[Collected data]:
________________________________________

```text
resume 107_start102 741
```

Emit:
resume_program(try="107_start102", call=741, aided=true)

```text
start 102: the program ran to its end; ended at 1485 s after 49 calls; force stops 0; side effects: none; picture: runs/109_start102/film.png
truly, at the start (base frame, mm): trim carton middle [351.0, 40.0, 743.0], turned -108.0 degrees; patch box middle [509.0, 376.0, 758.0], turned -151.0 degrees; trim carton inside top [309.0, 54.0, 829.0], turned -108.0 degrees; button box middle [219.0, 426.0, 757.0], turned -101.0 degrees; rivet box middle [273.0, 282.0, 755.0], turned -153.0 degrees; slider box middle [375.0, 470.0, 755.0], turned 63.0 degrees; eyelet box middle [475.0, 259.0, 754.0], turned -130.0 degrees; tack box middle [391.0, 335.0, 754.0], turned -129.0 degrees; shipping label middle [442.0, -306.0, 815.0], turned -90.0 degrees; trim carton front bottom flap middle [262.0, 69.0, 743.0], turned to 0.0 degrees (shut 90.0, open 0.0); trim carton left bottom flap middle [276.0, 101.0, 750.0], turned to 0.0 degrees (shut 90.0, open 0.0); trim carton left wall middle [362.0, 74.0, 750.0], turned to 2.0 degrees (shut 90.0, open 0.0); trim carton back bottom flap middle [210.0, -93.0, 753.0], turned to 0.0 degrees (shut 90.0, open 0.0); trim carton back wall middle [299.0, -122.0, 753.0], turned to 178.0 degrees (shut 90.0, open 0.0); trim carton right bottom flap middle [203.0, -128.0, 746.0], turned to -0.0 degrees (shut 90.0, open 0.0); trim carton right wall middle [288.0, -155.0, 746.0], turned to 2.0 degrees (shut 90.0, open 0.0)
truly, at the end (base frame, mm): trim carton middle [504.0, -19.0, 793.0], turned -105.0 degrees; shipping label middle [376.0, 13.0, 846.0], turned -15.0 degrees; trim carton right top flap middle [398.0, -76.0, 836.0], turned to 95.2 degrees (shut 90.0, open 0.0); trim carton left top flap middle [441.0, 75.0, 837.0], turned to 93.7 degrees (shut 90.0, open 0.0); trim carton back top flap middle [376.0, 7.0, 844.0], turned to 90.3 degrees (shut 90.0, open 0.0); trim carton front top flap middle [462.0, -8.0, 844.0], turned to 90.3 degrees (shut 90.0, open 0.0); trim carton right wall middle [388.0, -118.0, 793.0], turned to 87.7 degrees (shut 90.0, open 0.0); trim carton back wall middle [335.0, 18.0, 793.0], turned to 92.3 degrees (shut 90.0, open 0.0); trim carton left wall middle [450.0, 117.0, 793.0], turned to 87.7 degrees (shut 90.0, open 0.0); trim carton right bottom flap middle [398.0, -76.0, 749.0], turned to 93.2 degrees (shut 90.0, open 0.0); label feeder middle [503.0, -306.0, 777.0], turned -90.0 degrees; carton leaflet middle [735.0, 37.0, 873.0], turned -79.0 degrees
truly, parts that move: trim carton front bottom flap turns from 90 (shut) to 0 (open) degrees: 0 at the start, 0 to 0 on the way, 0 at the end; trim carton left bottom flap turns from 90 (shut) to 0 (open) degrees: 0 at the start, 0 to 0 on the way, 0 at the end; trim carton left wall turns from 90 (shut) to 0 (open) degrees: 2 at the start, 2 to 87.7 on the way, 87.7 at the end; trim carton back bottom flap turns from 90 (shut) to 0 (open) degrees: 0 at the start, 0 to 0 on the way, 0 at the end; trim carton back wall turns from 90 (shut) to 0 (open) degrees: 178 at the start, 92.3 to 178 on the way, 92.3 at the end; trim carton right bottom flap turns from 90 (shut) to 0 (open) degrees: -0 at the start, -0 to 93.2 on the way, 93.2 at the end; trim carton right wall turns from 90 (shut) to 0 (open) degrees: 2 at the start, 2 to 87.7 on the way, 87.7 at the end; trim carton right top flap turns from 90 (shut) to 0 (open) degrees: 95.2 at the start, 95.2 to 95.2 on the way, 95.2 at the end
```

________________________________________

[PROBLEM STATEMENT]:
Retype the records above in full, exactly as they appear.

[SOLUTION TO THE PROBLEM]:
```text
resume 107_start102 741
```

Emit:
resume_program(try="107_start102", call=741, aided=true)

```text
start 102: the program ran to its end; ended at 1485 s after 49 calls; force stops 0; side effects: none; picture: runs/109_start102/film.png
truly, at the start (base frame, mm): trim carton middle [351.0, 40.0, 743.0], turned -108.0 degrees; patch box middle [509.0, 376.0, 758.0], turned -151.0 degrees; trim carton inside top [309.0, 54.0, 829.0], turned -108.0 degrees; button box middle [219.0, 426.0, 757.0], turned -101.0 degrees; rivet box middle [273.0, 282.0, 755.0], turned -153.0 degrees; slider box middle [375.0, 470.0, 755.0], turned 63.0 degrees; eyelet box middle [475.0, 259.0, 754.0], turned -130.0 degrees; tack box middle [391.0, 335.0, 754.0], turned -129.0 degrees; shipping label middle [442.0, -306.0, 815.0], turned -90.0 degrees; trim carton front bottom flap middle [262.0, 69.0, 743.0], turned to 0.0 degrees (shut 90.0, open 0.0); trim carton left bottom flap middle [276.0, 101.0, 750.0], turned to 0.0 degrees (shut 90.0, open 0.0); trim carton left wall middle [362.0, 74.0, 750.0], turned to 2.0 degrees (shut 90.0, open 0.0); trim carton back bottom flap middle [210.0, -93.0, 753.0], turned to 0.0 degrees (shut 90.0, open 0.0); trim carton back wall middle [299.0, -122.0, 753.0], turned to 178.0 degrees (shut 90.0, open 0.0); trim carton right bottom flap middle [203.0, -128.0, 746.0], turned to -0.0 degrees (shut 90.0, open 0.0); trim carton right wall middle [288.0, -155.0, 746.0], turned to 2.0 degrees (shut 90.0, open 0.0)
truly, at the end (base frame, mm): trim carton middle [504.0, -19.0, 793.0], turned -105.0 degrees; shipping label middle [376.0, 13.0, 846.0], turned -15.0 degrees; trim carton right top flap middle [398.0, -76.0, 836.0], turned to 95.2 degrees (shut 90.0, open 0.0); trim carton left top flap middle [441.0, 75.0, 837.0], turned to 93.7 degrees (shut 90.0, open 0.0); trim carton back top flap middle [376.0, 7.0, 844.0], turned to 90.3 degrees (shut 90.0, open 0.0); trim carton front top flap middle [462.0, -8.0, 844.0], turned to 90.3 degrees (shut 90.0, open 0.0); trim carton right wall middle [388.0, -118.0, 793.0], turned to 87.7 degrees (shut 90.0, open 0.0); trim carton back wall middle [335.0, 18.0, 793.0], turned to 92.3 degrees (shut 90.0, open 0.0); trim carton left wall middle [450.0, 117.0, 793.0], turned to 87.7 degrees (shut 90.0, open 0.0); trim carton right bottom flap middle [398.0, -76.0, 749.0], turned to 93.2 degrees (shut 90.0, open 0.0); label feeder middle [503.0, -306.0, 777.0], turned -90.0 degrees; carton leaflet middle [735.0, 37.0, 873.0], turned -79.0 degrees
truly, parts that move: trim carton front bottom flap turns from 90 (shut) to 0 (open) degrees: 0 at the start, 0 to 0 on the way, 0 at the end; trim carton left bottom flap turns from 90 (shut) to 0 (open) degrees: 0 at the start, 0 to 0 on the way, 0 at the end; trim carton left wall turns from 90 (shut) to 0 (open) degrees: 2 at the start, 2 to 87.7 on the way, 87.7 at the end; trim carton back bottom flap turns from 90 (shut) to 0 (open) degrees: 0 at the start, 0 to 0 on the way, 0 at the end; trim carton back wall turns from 90 (shut) to 0 (open) degrees: 178 at the start, 92.3 to 178 on the way, 92.3 at the end; trim carton right bottom flap turns from 90 (shut) to 0 (open) degrees: -0 at the start, -0 to 93.2 on the way, 93.2 at the end; trim carton right wall turns from 90 (shut) to 0 (open) degrees: 2 at the start, 2 to 87.7 on the way, 87.7 at the end; trim carton right top flap turns from 90 (shut) to 0 (open) degrees: 95.2 at the start, 95.2 to 95.2 on the way, 95.2 at the end
```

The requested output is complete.